Арно молчал, Йоганн со счастливой улыбкой проорал: «Нет!», Норберт свел брови, сразу став похожим на своего склочного родича.
– Я не сомневаюсь, что Валентин доказывал нашу невиновность, но я хочу знать про печать, подкинутые Ричарду улики и про то, как вешали штаны капитана Арамоны.
– Да, – поддержал близнеца Йоганн, – хроссе потекс, как ее цепляли?
– Полковник, вы можете ответить на эти вопросы?
– О панталонах я не могу сказать ничего.
– Хорошо. Скажите, откуда у вас печать?
– Я ее нашел. Как справедливо напомнил господин Савиньяк, я – Придд. Лаик мне не казалась дружественным местом. Я в первую же ночь тщательно обыскал свою комнату и обнаружил отмычки, печать с гербом тогда еще неизвестного мне Сузы-Музы, набор грифелей для рисования и настойку кошачьего корня. Мне не хотелось оставлять эти вещи у себя, но и выбрасывать их я счел преждевременным. На следующий день я выбрал в саду дерево с подходящим дуплом и перенес находки туда. Когда появился Суза-Муза, я решил, что кто-то заранее решил обвинить в его проделках меня. Это казалось бессмысленным, но на всякий случай я забрал из тайника отмычку и вскоре ею воспользовался. Встретив Колиньяра, я уверился в своем предположении – я имею в виду то, что мне отведена роль виновного, – и постарался не подать Арамоне ни единого повода.
– Подбросив улики в комнату Окделла?
– Подобная мысль мне в голову не пришла. Теперь я думаю, что одинаковые улики были подброшены в несколько комнат. Я их нашел, Окделл нет.
– Какова дальнейшая судьба найденной вами печати?
– В Лаик я воспользовался ею только раз, при изготовлении диплома, о котором я говорил, но, когда уезжал, взял на память. У меня возникла не слишком разумная привычка носить печать с собой. Позже, во время допроса, мне показалось, что эта вещь знакома Колиньяру.
– Он о ней спрашивал?
– Нет, и это было странным, ведь он спрашивал даже о засушенных цветах моей матери.
– Вы получили печать назад или изготовили копию?
– Приказом его величества Фердинанда мне были возвращены все изъятые у меня вещи и бумаги.
– Полковник Придд, когда и как вам пришла мысль сыграть роль Сузы-Музы вновь?

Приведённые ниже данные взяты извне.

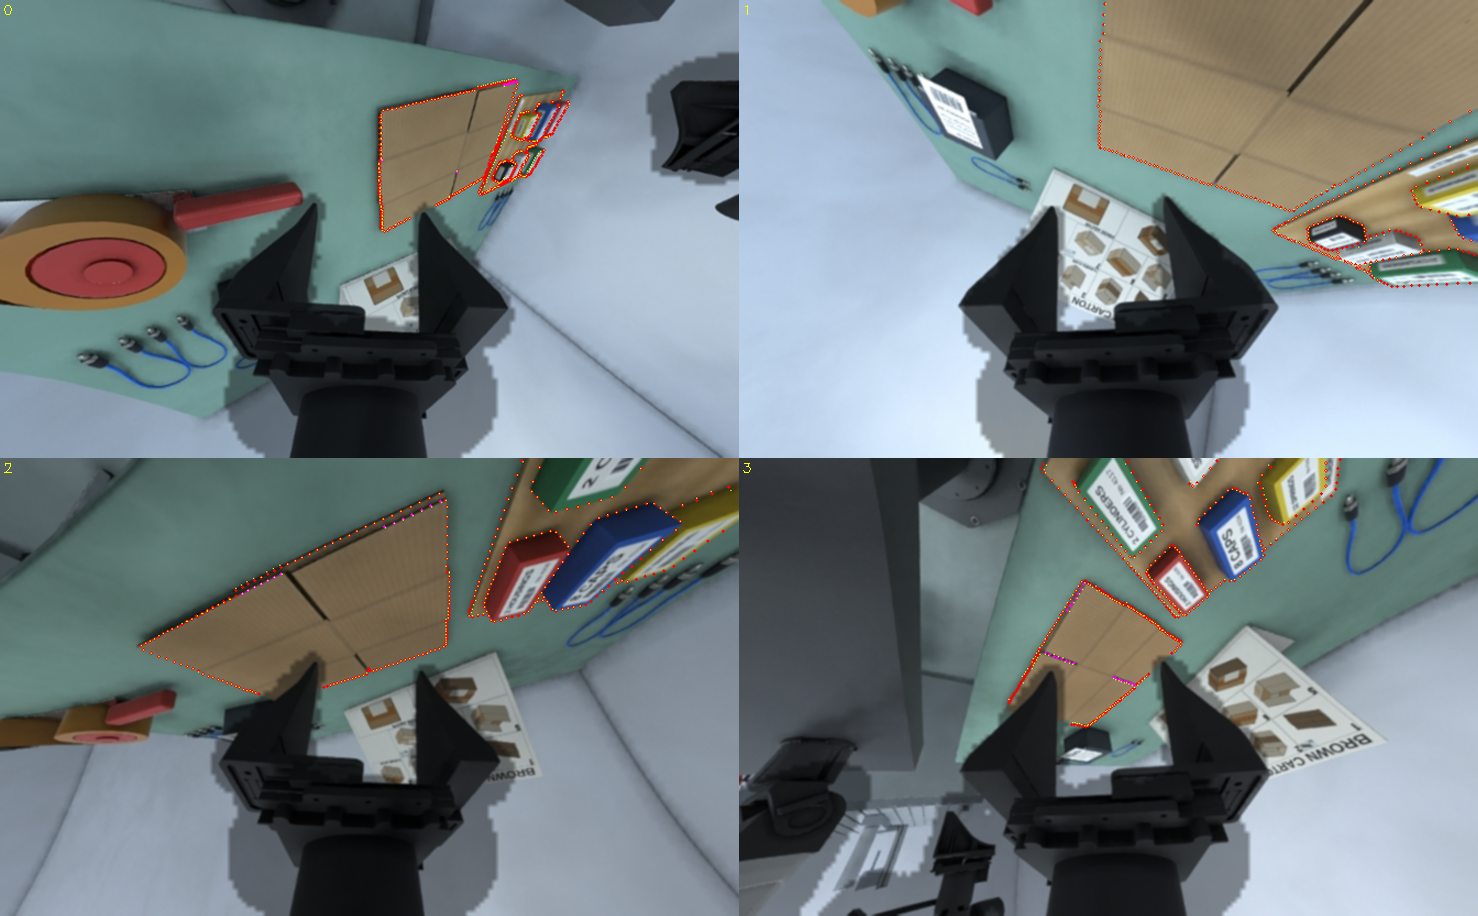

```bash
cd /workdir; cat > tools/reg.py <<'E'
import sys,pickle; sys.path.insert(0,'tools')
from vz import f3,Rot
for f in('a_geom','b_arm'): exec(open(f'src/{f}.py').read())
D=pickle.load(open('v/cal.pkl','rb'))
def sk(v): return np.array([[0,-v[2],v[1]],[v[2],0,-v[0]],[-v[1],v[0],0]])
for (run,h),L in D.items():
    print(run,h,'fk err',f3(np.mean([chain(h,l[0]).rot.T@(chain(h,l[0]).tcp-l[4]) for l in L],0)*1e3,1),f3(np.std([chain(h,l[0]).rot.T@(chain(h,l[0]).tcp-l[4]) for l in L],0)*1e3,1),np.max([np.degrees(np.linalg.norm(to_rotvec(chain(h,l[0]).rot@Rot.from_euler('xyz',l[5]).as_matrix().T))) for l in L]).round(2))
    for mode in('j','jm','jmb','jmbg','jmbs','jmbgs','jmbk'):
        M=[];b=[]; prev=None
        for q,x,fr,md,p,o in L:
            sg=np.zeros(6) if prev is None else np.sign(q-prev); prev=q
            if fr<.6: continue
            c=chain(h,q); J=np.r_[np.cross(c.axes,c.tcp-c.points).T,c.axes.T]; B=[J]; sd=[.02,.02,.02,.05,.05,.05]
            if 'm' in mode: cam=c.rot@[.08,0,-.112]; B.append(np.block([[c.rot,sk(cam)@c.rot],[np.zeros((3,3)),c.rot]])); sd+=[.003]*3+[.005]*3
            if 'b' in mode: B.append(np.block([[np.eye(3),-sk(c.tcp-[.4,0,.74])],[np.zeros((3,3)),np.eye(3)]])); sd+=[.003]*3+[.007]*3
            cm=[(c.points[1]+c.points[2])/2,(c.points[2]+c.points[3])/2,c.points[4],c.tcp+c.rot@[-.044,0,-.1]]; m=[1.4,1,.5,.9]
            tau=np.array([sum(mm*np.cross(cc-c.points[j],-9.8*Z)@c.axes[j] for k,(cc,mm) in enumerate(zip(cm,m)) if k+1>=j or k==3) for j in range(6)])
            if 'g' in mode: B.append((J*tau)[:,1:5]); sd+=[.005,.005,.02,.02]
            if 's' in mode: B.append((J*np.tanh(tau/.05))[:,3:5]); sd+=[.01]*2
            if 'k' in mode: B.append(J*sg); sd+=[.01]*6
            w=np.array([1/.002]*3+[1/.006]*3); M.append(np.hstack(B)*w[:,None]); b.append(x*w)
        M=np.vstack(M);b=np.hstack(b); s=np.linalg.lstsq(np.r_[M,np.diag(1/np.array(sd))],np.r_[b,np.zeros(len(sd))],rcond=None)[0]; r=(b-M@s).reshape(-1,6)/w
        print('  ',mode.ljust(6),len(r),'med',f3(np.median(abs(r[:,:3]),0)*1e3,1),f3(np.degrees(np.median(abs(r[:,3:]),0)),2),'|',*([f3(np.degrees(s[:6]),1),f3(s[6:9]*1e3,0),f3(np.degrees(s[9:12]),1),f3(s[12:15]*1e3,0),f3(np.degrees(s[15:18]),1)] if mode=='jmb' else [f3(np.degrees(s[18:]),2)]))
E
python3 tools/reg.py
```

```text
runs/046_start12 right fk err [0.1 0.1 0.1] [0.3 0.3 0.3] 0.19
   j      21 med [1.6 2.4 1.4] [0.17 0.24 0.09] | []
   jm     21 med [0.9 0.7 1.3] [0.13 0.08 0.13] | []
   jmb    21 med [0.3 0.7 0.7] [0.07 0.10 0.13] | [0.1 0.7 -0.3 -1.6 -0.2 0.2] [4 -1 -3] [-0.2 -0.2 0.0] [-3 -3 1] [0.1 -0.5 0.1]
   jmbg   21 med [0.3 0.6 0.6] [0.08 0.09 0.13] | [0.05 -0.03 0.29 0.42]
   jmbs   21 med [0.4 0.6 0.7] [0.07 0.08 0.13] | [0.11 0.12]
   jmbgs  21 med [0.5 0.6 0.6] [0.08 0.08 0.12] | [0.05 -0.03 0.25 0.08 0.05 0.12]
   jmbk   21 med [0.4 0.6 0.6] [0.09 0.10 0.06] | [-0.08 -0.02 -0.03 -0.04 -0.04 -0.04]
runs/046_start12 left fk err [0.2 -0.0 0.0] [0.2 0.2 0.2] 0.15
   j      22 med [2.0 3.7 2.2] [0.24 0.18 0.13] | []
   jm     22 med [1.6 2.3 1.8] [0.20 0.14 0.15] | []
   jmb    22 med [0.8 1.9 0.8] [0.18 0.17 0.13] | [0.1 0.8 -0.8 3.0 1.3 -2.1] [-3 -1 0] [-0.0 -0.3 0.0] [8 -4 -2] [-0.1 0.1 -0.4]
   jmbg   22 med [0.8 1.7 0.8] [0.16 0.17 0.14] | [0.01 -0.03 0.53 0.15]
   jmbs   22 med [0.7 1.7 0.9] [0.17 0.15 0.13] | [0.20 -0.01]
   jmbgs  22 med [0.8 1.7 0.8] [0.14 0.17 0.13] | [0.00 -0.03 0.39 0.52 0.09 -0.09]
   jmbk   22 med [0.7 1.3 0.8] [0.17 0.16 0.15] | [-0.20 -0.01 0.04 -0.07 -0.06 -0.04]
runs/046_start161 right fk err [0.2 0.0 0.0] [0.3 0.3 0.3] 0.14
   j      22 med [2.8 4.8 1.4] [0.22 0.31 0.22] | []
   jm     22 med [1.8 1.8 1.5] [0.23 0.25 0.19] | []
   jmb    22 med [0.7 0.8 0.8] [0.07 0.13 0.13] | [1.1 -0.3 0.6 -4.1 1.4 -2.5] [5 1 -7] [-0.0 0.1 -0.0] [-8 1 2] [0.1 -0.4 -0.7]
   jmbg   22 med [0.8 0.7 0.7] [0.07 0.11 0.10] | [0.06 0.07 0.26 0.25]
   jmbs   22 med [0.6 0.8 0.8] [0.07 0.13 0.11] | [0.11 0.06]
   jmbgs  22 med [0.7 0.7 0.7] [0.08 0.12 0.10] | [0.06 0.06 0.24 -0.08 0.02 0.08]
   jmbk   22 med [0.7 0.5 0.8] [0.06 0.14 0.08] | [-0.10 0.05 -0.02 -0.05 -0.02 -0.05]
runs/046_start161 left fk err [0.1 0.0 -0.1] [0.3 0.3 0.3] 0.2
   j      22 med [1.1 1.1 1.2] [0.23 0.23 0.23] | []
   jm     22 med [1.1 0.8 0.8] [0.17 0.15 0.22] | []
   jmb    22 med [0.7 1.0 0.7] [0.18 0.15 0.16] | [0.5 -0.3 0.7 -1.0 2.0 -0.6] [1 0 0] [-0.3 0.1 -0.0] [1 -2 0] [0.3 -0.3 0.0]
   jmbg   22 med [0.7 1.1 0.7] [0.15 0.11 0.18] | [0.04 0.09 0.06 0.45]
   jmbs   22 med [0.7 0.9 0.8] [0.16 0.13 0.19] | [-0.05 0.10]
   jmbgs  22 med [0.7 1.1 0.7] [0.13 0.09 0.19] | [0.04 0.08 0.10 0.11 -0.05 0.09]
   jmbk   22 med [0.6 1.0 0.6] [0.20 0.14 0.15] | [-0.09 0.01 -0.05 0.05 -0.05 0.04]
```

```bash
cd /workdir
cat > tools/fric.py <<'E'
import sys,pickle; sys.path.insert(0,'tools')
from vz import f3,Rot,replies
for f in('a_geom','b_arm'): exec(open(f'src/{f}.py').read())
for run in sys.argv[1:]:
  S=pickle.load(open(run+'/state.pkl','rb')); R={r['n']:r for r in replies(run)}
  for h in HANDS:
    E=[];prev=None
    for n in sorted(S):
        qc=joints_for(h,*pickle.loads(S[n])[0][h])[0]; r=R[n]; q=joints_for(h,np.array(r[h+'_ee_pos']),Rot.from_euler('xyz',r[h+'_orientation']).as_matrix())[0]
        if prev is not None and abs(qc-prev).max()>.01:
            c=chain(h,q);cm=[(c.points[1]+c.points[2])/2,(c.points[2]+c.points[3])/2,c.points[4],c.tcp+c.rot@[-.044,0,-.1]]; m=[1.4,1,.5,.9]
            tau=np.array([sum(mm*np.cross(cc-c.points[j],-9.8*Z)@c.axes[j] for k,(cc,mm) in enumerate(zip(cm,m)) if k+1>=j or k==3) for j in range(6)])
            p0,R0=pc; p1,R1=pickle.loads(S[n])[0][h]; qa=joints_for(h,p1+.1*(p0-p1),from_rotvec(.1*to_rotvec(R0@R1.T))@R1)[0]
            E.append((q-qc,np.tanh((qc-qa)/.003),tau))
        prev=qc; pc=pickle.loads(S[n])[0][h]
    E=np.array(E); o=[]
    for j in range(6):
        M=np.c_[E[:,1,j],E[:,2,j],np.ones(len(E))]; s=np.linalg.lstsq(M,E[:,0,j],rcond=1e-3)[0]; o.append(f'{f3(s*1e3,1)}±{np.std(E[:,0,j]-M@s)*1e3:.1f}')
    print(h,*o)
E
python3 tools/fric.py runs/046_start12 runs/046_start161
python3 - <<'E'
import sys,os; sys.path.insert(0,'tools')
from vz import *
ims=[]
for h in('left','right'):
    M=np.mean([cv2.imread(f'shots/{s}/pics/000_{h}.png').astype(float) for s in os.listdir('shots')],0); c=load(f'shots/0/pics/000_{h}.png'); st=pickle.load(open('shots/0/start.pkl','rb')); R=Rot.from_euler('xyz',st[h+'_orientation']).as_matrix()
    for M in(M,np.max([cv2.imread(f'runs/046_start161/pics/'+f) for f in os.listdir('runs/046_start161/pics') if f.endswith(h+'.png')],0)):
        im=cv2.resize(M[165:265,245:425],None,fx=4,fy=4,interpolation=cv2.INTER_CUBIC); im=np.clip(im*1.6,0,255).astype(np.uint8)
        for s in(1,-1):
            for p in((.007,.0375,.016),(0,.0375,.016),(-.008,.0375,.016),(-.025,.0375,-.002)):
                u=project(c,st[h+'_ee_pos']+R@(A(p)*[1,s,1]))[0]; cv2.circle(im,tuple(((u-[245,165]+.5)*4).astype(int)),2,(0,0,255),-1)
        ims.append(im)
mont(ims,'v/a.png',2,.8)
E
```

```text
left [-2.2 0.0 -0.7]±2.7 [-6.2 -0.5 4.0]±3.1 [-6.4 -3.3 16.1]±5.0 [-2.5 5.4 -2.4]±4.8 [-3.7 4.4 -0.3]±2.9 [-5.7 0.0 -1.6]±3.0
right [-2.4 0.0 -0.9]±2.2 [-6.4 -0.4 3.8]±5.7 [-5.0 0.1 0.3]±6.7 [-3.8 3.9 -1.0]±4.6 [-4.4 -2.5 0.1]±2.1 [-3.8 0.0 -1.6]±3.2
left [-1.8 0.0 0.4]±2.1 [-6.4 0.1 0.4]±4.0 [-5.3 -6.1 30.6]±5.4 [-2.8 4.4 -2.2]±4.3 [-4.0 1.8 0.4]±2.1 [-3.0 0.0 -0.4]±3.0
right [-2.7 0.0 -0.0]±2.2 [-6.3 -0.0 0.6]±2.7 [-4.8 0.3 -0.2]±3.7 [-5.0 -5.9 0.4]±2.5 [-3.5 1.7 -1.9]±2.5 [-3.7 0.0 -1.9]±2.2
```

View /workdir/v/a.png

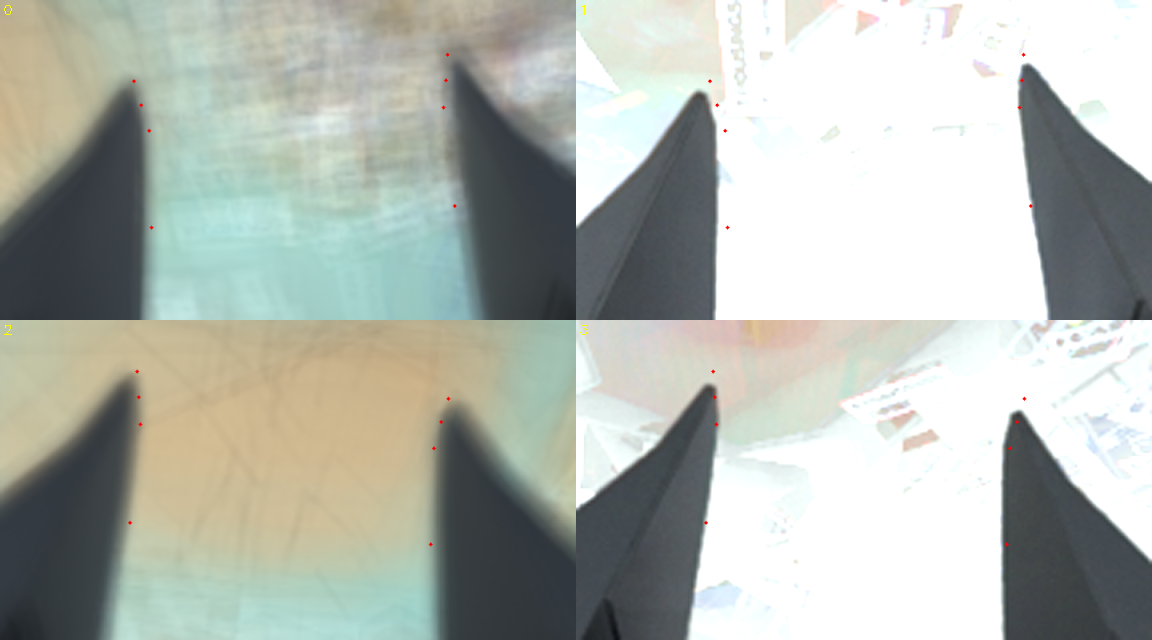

– Незадолго до разоблачения Удо Борна. Я подумал, что новому Сузе-Музе может потребоваться алиби. У меня имелись некоторые предположения о том, кто это мог быть. Я решил действовать, когда этот человек будет на глазах у господина Альдо, но все случилось слишком быстро.
– Кого вы подозревали?
– Я полагал, что это виконт Темплтон. Удо Борна я подозревал в меньшей степени, так как отношение этой семьи к Олларам общеизвестно.
– Почему вы подозревали именно Темплтона?
– Подпись и печать подлинного Сузы-Музы выглядели иначе. Это доказывало, что второй Суза-Муза не присутствовал при событиях в Лаик, но знал о них из первых рук. Он находился при дворе, более того, имел доступ к книге дежурств. Я предположил, что это кто-то, в чьи обязанности входит делать в ней записи.
– Вы исключили тех, кто был в Лаик, то есть герцога Окделла. Почему?
– Из-за его преданности узурпатору и неспособности к притворству.
– Теньент Савиньяк, – Райнштайнер слегка возвысил голос, – вам есть что возразить или добавить?
– Нет. В том, что касается Сузы-Музы, я ошибался. В главном нас рассудит война.
– И шляпа, – подсказал Норберт. – Один умный спорщик заказывал себе шляпы из теста для лапши, но это очень неудобно в дождь!
– Я не люблю лапшу! – отрезал Арно. – Господин генерал, разрешите идти?
– Нет. Теперь, когда недоразумение разрешилось, я должен сообщить троим из вас достаточно неприятную новость. Вы уже знаете о смерти ее величества и о том, что герцог Ноймаринен вновь исполняет обязанности регента. Для армии этого достаточно, но вы находитесь на особом положении и должны знать больше. Ее величество и ее фрейлина были убиты вашим бывшим соучеником Ричардом Окделлом. Убийца скрылся.
– Это не есть похоже! – сказал Йоганн.
– Я не верю, – отрезал Арно.
– В это трудно поверить, – поддержал Норберт. – Это даже не измена…
– Мужчина может убивать свою женщину, если она изменяет, предатель может убивать королеву, но не вместе… И не Ричард!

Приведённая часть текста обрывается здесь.